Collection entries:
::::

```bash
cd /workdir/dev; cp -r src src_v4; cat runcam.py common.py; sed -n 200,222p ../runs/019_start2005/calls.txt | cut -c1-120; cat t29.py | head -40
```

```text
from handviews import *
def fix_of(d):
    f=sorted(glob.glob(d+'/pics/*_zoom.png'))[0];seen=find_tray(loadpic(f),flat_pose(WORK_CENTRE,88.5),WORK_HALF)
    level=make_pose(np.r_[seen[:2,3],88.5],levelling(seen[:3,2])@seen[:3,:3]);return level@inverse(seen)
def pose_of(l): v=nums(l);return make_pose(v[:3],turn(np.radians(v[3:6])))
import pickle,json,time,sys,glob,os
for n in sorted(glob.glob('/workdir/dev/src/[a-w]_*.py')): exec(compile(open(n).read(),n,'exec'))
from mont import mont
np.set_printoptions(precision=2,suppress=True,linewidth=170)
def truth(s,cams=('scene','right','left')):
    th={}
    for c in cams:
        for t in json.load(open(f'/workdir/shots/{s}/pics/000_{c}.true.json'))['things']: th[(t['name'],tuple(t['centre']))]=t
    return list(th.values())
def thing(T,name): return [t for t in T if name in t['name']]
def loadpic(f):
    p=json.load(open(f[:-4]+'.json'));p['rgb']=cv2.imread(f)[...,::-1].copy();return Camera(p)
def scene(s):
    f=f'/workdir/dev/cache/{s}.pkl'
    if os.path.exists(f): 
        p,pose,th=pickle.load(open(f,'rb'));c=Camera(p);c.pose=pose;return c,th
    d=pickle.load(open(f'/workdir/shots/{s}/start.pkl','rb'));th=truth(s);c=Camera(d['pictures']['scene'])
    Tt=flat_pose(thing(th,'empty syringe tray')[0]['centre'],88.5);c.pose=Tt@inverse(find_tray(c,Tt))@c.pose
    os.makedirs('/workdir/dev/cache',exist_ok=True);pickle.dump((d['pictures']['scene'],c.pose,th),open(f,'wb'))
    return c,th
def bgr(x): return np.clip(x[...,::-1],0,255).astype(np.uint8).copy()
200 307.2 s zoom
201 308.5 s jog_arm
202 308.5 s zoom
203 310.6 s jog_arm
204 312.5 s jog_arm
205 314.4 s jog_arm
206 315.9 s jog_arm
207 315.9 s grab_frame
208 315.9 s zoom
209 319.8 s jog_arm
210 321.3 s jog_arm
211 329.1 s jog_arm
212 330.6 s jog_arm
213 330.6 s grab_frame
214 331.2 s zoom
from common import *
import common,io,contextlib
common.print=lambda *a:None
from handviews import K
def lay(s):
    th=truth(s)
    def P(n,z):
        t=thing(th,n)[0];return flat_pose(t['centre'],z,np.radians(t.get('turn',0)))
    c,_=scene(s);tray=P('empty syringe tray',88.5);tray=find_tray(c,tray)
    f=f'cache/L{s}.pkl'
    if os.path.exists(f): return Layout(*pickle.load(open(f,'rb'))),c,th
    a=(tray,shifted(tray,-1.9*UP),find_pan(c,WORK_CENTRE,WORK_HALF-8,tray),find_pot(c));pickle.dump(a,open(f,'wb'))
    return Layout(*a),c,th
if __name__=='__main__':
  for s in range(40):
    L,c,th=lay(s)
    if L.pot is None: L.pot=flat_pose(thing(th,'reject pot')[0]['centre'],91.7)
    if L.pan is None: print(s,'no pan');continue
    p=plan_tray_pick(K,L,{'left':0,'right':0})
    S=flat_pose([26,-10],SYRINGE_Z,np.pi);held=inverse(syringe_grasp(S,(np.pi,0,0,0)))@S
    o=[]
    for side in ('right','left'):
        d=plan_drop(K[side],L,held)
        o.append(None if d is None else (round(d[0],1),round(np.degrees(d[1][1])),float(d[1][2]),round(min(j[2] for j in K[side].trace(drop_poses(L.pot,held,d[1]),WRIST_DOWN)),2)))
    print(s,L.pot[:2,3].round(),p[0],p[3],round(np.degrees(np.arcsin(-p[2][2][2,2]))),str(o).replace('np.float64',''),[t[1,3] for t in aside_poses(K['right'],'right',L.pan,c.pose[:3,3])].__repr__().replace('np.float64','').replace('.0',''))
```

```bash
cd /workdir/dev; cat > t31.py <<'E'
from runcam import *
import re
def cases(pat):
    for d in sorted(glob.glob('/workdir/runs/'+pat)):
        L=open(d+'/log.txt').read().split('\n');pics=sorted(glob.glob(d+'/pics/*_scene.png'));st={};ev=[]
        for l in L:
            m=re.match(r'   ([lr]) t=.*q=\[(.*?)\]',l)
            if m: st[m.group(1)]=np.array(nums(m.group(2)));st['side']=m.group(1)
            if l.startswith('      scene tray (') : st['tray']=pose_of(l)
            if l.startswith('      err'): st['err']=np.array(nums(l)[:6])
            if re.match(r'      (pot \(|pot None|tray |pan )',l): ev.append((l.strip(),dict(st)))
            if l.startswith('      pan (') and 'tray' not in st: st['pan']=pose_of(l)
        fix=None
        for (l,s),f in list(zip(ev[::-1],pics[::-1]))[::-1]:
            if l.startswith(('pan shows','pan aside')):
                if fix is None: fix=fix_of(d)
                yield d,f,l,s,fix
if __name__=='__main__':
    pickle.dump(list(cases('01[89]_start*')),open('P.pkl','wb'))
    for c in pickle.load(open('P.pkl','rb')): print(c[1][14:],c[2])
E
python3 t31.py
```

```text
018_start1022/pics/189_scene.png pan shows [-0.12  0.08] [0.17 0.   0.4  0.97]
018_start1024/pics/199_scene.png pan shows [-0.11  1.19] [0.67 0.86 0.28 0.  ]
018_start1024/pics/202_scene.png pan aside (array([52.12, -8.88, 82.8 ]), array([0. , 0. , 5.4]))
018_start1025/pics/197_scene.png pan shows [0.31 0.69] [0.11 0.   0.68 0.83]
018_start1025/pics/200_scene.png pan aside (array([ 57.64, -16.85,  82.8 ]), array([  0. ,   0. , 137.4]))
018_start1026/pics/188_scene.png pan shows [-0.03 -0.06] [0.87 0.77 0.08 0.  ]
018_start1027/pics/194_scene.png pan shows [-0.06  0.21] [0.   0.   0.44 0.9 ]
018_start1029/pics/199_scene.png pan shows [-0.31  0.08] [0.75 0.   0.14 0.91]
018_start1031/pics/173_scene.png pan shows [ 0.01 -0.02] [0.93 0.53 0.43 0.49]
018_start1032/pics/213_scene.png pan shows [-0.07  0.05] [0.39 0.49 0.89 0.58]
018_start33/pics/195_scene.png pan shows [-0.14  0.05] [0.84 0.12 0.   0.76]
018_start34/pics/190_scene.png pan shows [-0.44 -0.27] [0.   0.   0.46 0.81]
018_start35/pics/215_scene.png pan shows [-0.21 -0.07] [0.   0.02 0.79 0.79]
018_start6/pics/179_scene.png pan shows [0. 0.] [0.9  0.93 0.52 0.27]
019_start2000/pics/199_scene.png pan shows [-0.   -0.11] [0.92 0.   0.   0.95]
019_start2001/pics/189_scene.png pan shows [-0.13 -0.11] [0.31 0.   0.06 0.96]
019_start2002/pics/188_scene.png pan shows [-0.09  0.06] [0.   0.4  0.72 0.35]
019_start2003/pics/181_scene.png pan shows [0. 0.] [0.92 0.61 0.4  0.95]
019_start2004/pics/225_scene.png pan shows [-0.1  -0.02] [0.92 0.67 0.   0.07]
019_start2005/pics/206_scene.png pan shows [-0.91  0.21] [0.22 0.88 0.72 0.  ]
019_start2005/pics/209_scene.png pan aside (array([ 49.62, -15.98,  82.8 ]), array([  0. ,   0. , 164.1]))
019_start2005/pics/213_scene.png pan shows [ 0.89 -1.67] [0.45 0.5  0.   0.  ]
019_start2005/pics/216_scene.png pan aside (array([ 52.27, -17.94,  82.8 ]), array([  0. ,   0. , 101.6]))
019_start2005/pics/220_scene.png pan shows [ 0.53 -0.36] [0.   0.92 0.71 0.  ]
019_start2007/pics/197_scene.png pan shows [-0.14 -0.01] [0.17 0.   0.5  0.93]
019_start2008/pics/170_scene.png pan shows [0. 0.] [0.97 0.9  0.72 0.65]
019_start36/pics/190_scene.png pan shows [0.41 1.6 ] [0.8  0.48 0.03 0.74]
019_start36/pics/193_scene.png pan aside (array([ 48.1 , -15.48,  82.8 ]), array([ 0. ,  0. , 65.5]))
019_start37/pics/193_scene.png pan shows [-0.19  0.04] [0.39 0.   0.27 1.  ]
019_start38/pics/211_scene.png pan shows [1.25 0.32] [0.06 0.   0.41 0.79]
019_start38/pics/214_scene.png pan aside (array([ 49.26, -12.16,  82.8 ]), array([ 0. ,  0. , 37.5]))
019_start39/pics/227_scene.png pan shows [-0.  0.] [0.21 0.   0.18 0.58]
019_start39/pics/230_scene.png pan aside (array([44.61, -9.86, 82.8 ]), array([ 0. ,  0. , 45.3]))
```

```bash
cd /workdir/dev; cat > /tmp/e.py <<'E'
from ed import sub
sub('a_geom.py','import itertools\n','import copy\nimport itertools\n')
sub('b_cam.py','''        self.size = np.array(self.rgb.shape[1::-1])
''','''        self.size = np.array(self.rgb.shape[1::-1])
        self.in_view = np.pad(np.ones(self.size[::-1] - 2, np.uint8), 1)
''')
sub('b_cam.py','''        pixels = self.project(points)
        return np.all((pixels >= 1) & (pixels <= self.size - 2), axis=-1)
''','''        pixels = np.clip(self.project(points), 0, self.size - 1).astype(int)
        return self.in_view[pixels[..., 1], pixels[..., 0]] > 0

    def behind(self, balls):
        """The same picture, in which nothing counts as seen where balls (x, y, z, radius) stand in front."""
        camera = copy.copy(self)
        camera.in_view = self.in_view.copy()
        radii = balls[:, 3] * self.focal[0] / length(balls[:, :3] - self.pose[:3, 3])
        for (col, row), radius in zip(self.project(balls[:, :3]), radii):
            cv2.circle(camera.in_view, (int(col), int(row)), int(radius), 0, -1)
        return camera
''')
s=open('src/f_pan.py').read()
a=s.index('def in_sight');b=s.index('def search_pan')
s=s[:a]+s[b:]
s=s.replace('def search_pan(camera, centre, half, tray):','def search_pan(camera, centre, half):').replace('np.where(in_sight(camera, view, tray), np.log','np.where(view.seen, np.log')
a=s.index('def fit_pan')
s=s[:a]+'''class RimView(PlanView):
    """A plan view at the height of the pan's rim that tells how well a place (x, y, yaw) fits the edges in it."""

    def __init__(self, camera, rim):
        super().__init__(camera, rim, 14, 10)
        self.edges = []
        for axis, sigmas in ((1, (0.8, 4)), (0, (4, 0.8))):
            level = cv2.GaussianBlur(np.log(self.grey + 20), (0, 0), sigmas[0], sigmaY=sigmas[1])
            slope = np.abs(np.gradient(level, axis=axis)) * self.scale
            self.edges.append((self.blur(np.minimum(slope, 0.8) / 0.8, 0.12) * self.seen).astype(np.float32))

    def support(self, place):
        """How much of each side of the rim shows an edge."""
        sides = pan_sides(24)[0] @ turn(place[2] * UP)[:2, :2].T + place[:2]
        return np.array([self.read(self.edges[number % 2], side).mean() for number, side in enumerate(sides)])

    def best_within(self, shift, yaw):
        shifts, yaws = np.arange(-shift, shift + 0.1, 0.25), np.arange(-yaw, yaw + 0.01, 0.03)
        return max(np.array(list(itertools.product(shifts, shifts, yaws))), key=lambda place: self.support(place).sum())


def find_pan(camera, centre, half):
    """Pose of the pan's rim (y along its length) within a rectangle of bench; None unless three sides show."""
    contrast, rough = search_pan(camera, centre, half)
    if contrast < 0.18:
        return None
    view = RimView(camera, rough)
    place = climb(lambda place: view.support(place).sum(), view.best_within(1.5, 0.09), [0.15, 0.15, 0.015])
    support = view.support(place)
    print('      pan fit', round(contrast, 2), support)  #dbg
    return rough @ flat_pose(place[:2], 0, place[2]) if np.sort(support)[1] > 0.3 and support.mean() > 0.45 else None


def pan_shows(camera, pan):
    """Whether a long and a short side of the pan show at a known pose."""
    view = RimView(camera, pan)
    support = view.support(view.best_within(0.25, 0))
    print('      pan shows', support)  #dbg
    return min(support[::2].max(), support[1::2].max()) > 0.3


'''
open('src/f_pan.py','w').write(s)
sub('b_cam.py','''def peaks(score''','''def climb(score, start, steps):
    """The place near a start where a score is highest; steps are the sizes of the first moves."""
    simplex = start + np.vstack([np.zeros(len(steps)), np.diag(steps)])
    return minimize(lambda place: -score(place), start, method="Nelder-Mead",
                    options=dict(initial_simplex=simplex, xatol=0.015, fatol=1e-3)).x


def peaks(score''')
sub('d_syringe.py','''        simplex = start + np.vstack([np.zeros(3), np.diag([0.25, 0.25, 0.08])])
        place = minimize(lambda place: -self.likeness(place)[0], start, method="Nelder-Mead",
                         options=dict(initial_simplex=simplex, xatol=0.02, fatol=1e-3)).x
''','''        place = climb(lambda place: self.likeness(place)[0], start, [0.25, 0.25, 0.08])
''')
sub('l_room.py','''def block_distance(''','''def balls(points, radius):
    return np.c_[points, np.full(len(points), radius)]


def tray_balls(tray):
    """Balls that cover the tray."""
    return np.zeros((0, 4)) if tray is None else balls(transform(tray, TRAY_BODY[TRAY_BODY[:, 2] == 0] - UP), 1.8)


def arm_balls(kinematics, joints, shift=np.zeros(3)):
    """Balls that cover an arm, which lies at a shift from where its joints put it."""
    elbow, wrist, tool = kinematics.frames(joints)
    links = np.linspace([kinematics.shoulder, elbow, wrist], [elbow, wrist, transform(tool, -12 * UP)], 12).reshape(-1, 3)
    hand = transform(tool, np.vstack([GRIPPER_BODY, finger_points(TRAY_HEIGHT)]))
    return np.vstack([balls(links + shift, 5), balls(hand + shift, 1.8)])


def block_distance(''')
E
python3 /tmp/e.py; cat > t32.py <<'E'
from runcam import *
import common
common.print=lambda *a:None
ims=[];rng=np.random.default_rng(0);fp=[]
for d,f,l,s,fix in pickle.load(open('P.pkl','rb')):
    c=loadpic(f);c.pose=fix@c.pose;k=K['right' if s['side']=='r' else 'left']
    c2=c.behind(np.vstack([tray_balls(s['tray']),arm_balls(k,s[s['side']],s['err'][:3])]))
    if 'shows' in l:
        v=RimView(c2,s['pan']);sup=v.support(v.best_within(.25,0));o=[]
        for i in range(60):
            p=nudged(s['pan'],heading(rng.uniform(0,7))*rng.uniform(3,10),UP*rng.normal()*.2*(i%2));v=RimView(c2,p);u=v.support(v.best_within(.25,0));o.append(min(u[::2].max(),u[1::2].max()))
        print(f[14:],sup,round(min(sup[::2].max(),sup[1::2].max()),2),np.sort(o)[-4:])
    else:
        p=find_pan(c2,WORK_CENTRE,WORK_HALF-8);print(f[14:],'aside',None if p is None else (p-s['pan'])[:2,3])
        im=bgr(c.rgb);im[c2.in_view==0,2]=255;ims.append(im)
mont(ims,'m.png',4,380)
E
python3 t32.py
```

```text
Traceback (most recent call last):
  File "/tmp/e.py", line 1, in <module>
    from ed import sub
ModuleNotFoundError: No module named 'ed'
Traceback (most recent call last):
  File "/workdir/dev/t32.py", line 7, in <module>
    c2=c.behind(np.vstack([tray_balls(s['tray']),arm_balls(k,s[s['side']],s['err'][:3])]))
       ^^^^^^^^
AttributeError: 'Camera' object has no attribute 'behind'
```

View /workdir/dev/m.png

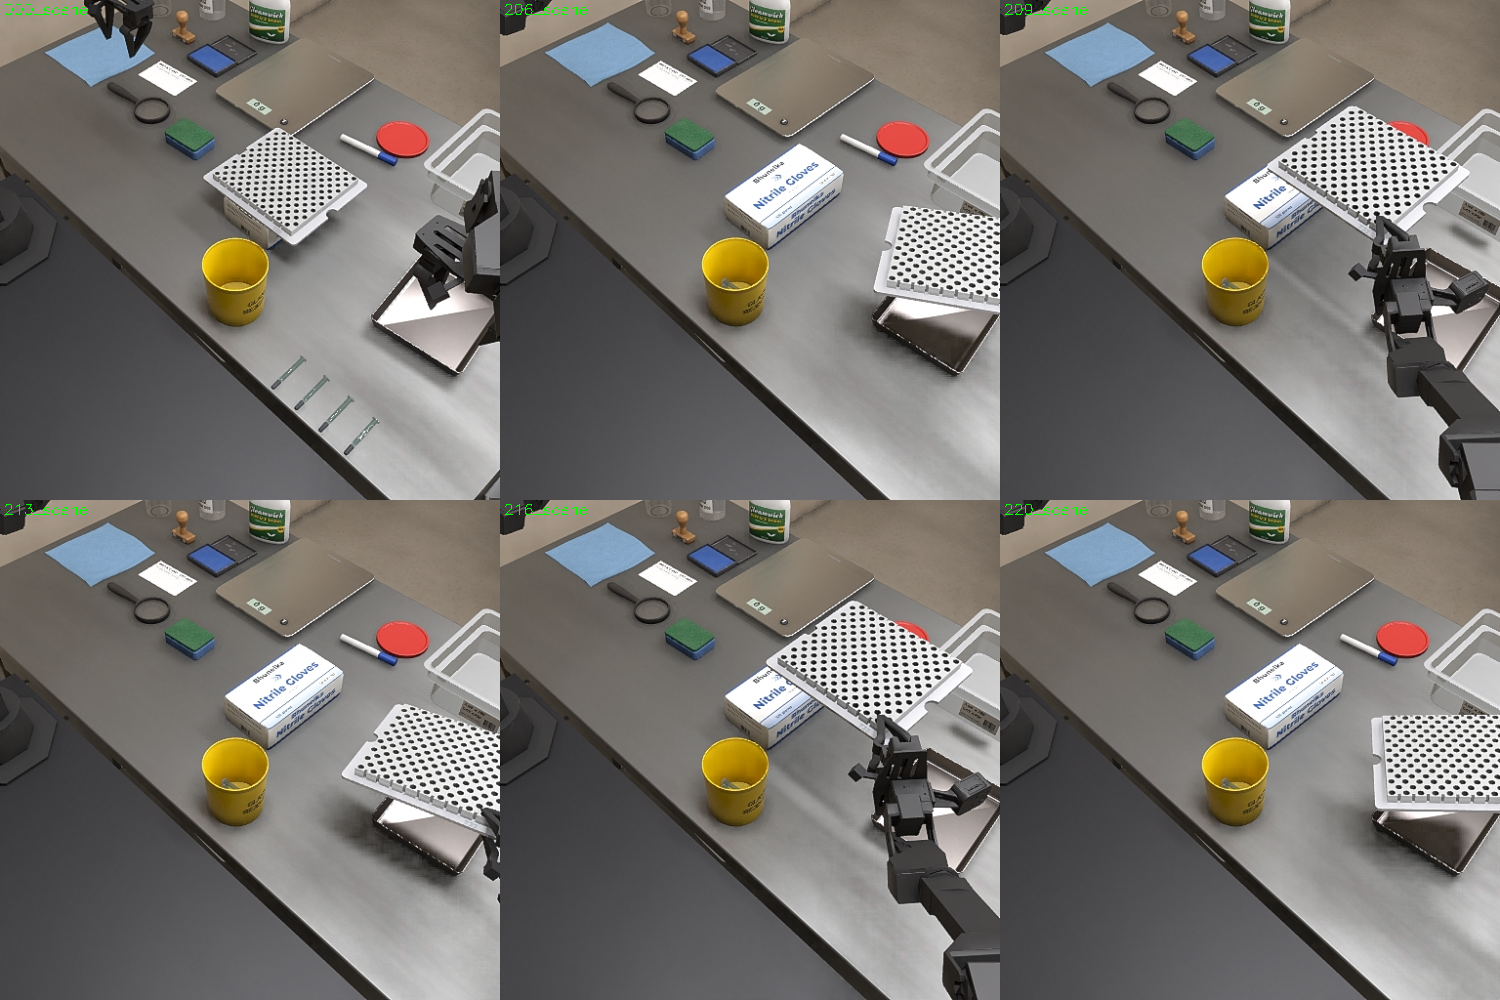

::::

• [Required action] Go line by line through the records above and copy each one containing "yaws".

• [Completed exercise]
        shifts, yaws = np.arange(-shift, shift + 0.1, 0.25), np.arange(-yaw, yaw + 0.01, 0.03)
        return max(np.array(list(itertools.product(shifts, shifts, yaws))), key=lambda place: self.support(place).sum())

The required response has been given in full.